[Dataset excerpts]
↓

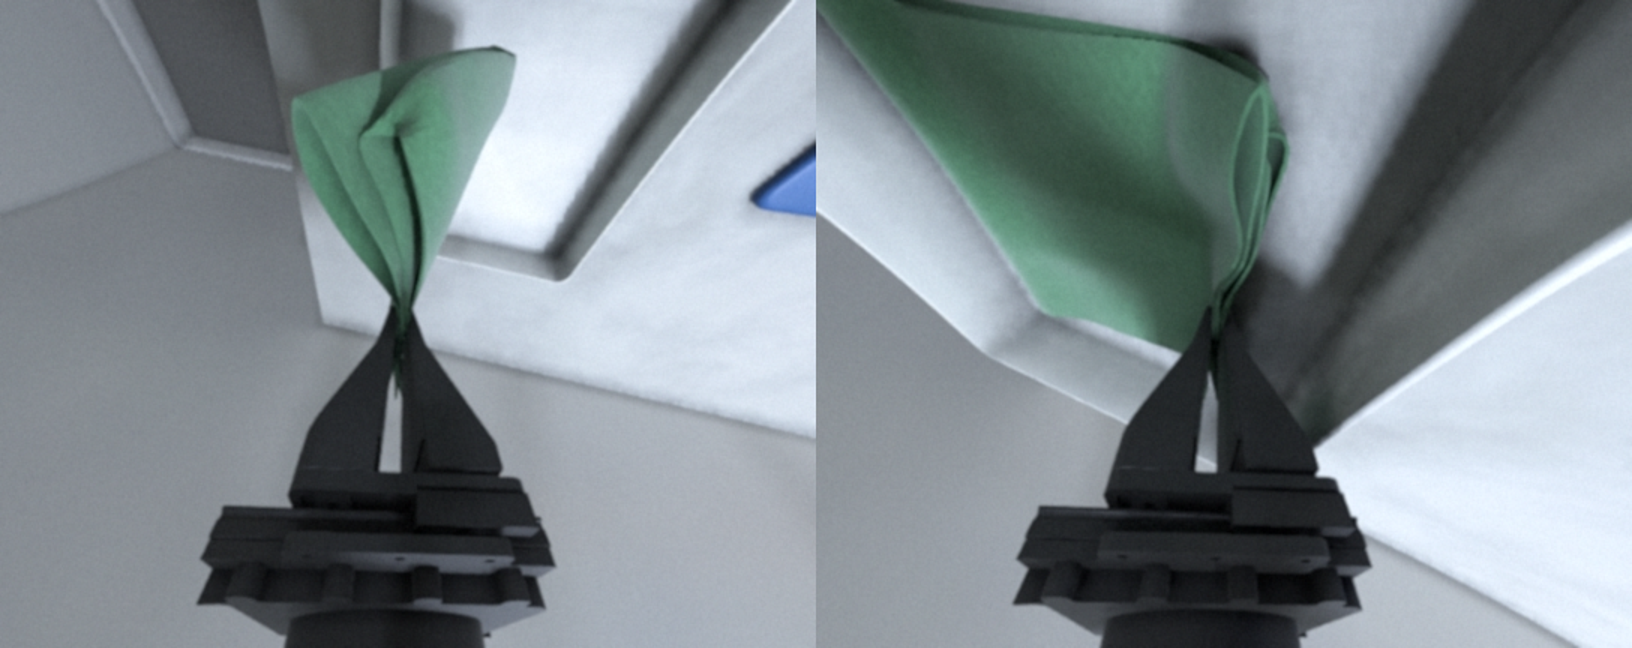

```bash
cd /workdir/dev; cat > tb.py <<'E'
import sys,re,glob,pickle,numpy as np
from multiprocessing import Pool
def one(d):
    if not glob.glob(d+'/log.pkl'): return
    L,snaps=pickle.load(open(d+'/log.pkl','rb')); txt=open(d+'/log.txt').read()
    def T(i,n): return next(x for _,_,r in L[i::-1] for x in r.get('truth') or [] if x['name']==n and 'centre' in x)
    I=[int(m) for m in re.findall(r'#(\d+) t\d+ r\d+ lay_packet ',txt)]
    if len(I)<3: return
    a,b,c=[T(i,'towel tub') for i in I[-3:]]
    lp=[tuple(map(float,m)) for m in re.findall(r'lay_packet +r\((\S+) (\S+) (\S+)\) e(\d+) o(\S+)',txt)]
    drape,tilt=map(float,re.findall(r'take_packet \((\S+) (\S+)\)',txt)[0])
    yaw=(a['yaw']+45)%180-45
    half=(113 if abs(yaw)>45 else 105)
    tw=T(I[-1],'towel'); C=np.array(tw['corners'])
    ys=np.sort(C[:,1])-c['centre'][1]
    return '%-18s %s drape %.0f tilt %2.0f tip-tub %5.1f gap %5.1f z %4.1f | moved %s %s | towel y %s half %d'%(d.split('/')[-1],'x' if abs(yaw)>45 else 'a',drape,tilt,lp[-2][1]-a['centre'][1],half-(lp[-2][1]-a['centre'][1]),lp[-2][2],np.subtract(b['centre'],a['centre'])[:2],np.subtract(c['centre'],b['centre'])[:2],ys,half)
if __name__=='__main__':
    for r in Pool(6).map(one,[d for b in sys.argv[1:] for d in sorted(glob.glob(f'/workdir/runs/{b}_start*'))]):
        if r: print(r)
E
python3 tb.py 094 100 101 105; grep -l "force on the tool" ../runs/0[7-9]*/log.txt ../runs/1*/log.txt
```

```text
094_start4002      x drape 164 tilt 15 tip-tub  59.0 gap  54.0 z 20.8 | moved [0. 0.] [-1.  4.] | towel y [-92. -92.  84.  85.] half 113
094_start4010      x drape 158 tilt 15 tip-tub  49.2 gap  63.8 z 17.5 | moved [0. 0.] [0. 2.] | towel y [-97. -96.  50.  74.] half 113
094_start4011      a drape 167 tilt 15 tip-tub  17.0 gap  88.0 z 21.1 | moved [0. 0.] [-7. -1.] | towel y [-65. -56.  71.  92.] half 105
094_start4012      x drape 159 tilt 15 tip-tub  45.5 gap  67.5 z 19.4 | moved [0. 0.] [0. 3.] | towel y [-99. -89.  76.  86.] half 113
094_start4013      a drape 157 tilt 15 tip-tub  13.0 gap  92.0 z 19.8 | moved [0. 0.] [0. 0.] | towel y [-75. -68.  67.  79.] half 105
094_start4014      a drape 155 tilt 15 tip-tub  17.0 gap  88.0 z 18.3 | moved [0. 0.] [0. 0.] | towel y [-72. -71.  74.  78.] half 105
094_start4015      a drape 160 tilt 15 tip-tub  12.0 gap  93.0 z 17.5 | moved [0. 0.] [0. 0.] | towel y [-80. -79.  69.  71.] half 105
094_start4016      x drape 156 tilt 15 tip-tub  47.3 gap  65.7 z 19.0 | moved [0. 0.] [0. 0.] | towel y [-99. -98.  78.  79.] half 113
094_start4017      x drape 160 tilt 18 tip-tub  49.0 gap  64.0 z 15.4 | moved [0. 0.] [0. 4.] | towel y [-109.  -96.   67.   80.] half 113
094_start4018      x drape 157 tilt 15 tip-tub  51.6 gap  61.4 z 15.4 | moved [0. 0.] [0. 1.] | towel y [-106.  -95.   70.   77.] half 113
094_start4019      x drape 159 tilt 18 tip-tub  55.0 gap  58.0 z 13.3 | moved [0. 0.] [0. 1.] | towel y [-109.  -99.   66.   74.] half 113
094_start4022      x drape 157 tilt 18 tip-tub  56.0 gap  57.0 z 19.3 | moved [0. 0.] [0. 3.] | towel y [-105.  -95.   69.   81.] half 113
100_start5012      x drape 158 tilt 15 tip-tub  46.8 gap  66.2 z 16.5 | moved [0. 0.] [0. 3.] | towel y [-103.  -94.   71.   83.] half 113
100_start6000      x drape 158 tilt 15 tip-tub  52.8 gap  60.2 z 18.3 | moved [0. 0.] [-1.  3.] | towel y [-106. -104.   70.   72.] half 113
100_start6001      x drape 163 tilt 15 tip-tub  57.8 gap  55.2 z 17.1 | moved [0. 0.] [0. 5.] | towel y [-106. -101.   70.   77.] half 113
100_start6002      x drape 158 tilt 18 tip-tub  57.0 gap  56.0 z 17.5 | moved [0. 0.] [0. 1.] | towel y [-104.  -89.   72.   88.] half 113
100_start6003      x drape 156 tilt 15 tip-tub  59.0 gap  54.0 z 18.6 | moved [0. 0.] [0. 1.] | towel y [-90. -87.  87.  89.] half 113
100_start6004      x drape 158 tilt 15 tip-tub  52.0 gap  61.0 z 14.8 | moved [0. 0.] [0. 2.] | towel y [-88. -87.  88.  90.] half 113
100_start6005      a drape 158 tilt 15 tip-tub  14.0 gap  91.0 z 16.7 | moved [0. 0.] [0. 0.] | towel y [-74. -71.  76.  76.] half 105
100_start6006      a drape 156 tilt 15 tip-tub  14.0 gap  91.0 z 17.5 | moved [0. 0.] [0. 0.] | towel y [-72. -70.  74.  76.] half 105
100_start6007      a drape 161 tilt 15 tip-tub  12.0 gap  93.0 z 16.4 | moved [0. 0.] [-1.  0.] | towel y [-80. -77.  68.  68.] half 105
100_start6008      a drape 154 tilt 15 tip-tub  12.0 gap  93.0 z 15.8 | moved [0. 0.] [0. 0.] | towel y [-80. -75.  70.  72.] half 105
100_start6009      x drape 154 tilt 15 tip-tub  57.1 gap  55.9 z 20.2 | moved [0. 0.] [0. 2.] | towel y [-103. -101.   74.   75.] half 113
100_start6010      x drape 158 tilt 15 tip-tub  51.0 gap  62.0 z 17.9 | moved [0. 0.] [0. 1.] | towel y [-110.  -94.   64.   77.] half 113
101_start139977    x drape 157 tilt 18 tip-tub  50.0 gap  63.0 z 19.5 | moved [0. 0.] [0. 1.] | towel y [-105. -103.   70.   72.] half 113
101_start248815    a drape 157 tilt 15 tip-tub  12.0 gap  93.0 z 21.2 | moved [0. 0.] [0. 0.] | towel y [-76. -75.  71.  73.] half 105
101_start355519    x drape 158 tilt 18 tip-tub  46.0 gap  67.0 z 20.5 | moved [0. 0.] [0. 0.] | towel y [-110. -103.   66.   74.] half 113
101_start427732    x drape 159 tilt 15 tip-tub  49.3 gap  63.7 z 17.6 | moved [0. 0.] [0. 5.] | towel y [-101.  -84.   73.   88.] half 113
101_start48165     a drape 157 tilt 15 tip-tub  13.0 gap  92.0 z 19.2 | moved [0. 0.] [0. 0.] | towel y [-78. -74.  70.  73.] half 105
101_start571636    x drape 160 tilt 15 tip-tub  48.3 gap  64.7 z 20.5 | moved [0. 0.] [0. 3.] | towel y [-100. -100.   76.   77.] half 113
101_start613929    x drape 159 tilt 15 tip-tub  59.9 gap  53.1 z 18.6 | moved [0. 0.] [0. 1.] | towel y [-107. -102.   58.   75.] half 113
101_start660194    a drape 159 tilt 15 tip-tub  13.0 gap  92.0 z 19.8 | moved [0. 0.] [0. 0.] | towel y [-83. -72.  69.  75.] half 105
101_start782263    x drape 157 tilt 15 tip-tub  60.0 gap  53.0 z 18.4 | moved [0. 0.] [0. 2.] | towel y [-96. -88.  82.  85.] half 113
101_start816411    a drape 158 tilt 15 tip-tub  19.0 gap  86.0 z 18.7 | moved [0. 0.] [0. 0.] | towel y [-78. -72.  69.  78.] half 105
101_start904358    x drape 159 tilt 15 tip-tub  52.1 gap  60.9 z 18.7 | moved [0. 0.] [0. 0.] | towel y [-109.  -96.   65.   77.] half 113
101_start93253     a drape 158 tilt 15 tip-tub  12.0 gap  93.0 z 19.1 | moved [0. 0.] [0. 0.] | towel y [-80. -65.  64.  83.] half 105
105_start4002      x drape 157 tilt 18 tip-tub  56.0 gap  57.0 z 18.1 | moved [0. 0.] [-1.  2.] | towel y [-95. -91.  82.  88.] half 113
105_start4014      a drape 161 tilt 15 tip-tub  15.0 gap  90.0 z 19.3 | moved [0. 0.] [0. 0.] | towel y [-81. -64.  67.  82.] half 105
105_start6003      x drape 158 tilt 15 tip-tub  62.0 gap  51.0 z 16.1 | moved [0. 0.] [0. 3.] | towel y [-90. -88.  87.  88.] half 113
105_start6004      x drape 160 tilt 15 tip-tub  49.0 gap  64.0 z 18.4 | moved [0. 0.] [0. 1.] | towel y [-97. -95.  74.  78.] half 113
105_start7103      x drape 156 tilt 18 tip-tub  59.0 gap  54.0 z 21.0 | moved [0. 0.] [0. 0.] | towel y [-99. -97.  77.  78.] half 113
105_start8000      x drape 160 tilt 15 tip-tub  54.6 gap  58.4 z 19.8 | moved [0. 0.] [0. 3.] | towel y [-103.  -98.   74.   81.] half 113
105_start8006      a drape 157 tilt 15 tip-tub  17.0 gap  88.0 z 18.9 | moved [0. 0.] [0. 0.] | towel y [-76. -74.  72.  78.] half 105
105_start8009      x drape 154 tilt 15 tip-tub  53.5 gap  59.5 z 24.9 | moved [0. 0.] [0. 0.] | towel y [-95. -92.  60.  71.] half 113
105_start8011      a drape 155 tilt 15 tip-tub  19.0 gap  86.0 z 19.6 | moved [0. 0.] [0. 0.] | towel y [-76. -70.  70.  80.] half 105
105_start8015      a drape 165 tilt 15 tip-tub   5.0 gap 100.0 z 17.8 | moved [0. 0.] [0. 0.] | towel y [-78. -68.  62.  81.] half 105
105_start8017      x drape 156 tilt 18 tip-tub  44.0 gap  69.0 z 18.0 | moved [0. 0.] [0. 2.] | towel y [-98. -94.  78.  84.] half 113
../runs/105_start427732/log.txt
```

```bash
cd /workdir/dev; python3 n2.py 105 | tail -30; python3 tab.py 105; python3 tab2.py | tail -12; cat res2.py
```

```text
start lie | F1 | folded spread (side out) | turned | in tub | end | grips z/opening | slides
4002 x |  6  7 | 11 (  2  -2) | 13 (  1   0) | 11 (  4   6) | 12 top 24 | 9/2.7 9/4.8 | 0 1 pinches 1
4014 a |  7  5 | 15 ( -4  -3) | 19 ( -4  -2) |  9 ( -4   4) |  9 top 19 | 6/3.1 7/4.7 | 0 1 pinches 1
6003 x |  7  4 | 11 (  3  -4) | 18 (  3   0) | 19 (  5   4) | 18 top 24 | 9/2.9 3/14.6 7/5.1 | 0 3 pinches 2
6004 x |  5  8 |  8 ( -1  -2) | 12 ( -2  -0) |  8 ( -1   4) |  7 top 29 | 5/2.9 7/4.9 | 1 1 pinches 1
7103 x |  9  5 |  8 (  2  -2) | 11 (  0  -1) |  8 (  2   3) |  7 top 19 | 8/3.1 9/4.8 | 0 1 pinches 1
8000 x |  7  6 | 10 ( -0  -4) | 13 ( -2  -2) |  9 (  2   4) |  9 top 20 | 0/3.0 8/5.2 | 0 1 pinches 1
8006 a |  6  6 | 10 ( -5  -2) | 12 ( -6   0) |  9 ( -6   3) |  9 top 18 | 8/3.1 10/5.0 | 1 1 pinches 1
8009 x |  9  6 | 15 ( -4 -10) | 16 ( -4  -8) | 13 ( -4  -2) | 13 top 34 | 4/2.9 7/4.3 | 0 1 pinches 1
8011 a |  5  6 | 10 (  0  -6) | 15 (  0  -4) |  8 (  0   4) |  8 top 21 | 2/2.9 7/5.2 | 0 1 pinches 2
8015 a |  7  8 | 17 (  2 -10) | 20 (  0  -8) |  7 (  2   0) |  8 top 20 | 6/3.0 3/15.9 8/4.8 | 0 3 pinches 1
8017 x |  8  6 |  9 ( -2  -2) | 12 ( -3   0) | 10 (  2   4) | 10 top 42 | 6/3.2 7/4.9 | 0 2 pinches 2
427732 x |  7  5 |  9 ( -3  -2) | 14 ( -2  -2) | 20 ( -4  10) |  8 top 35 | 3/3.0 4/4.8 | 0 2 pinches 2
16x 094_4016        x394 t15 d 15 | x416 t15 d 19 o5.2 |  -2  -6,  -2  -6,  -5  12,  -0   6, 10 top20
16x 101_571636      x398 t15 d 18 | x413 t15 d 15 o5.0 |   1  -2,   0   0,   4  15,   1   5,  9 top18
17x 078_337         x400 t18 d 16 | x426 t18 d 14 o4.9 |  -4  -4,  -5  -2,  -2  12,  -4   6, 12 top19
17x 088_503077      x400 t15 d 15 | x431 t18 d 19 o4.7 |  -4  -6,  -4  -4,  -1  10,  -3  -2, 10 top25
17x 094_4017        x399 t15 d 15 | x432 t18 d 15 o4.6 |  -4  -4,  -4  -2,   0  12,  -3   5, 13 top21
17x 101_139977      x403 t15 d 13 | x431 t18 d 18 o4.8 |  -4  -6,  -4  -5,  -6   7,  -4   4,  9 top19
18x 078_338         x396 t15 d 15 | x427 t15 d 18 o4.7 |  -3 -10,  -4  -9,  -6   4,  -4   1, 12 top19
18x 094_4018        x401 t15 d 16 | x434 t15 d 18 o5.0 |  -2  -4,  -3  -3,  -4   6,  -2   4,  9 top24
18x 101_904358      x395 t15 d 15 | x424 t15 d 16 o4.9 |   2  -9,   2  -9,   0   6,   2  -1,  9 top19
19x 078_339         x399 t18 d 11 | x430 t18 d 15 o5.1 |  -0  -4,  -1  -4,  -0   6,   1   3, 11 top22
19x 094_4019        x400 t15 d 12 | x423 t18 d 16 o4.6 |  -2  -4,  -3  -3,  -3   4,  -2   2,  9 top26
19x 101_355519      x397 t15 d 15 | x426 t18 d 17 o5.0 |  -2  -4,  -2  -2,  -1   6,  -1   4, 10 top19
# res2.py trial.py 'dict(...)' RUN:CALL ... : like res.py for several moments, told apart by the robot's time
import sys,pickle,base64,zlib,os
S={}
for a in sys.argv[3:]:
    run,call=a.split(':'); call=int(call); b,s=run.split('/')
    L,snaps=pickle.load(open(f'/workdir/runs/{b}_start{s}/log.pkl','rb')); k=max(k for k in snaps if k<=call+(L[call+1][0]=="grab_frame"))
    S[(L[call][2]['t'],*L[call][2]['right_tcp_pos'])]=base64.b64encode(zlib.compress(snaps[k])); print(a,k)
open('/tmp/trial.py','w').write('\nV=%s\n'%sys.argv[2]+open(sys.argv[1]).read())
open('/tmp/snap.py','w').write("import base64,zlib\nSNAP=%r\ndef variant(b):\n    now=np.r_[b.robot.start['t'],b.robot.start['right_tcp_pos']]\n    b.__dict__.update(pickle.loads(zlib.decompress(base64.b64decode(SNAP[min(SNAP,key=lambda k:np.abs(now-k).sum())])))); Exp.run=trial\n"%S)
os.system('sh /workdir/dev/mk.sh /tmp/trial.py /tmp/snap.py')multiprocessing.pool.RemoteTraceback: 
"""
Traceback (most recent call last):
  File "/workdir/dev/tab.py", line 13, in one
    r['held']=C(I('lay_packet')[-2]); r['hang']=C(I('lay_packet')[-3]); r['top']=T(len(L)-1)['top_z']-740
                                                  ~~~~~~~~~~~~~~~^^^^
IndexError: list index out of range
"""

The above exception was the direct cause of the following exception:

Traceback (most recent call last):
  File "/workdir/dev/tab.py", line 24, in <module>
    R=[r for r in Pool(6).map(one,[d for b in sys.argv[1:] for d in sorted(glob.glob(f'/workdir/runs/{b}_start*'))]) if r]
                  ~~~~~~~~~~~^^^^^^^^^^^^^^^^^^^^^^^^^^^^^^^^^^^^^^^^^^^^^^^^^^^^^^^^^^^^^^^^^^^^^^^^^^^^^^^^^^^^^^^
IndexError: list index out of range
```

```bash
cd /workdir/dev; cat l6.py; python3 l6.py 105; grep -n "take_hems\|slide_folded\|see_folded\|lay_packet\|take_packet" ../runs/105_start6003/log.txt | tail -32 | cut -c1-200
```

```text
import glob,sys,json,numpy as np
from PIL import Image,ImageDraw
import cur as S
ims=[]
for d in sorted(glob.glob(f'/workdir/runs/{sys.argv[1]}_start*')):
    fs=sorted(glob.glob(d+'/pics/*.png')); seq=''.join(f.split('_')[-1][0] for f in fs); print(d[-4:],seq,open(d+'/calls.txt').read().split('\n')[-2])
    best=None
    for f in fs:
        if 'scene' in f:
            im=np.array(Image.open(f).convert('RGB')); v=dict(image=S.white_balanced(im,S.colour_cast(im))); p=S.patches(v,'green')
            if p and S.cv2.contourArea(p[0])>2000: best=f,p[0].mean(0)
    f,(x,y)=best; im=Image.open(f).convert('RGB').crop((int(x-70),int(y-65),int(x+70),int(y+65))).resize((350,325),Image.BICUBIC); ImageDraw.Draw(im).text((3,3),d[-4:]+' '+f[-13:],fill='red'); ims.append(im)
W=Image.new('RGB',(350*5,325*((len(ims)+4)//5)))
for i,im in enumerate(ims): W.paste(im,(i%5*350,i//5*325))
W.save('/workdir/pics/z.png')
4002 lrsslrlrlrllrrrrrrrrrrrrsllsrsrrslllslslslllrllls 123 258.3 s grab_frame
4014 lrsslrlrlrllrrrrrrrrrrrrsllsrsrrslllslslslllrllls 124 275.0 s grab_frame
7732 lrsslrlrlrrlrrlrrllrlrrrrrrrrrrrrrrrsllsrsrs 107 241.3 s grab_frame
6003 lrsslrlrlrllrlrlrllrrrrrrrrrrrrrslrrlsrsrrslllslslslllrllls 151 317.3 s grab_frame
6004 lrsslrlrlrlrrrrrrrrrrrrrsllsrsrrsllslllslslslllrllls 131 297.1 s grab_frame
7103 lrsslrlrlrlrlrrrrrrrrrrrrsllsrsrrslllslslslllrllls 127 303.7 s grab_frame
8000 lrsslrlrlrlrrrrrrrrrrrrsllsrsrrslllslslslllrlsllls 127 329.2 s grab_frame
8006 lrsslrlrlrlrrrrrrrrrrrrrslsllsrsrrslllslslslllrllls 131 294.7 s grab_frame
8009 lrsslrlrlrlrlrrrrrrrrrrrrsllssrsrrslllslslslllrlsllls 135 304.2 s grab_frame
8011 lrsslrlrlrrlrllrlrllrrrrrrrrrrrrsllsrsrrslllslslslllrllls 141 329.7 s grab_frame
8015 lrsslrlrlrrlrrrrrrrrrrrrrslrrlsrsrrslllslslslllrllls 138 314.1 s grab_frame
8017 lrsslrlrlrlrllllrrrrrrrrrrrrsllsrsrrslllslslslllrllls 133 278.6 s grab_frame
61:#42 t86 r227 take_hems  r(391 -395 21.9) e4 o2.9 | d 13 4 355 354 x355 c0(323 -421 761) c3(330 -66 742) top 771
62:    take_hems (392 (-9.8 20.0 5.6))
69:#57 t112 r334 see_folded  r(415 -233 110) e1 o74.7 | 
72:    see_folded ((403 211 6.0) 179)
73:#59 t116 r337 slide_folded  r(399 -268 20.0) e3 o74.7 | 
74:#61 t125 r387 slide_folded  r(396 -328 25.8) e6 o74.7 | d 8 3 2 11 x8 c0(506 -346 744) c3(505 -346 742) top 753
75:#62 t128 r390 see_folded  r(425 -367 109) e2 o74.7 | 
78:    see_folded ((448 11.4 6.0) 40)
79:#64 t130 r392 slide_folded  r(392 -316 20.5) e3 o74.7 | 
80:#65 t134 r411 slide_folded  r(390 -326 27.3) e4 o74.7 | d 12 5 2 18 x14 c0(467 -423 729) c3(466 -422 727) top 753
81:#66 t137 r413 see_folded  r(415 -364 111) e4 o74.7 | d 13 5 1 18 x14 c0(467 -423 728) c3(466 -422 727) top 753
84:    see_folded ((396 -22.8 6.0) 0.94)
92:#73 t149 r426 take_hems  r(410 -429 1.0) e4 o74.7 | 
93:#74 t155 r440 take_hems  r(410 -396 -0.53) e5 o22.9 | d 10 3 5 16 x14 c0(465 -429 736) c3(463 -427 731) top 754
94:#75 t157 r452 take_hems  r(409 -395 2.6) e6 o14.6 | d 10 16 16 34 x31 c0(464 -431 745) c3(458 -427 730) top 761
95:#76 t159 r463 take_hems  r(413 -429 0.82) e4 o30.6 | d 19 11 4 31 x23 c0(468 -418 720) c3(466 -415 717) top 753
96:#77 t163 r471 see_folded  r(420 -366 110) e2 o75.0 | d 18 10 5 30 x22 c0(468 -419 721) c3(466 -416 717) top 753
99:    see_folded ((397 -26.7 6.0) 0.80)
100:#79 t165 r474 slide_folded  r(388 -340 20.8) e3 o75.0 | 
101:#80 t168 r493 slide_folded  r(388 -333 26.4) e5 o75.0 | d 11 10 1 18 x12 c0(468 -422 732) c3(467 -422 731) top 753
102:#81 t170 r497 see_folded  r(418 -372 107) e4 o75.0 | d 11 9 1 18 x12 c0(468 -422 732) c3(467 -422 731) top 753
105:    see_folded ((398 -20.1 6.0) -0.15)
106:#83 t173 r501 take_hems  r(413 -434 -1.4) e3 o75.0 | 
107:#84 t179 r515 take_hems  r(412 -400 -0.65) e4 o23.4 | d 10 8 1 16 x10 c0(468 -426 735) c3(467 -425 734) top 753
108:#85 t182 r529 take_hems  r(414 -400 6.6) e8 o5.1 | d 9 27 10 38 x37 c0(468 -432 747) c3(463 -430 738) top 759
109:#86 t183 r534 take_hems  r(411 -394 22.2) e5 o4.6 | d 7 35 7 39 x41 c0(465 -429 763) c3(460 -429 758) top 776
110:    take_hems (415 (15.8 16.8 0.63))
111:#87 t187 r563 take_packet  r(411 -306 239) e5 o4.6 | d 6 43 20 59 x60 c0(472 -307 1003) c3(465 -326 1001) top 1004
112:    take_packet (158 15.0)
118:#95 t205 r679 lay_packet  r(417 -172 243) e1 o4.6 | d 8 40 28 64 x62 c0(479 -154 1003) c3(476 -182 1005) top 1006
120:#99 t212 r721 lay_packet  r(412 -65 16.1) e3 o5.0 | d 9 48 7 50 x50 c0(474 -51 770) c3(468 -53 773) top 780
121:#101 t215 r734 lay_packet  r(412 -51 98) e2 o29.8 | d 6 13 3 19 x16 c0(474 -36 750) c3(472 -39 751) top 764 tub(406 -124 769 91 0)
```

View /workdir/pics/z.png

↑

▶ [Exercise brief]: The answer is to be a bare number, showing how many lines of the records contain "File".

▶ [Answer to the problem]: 2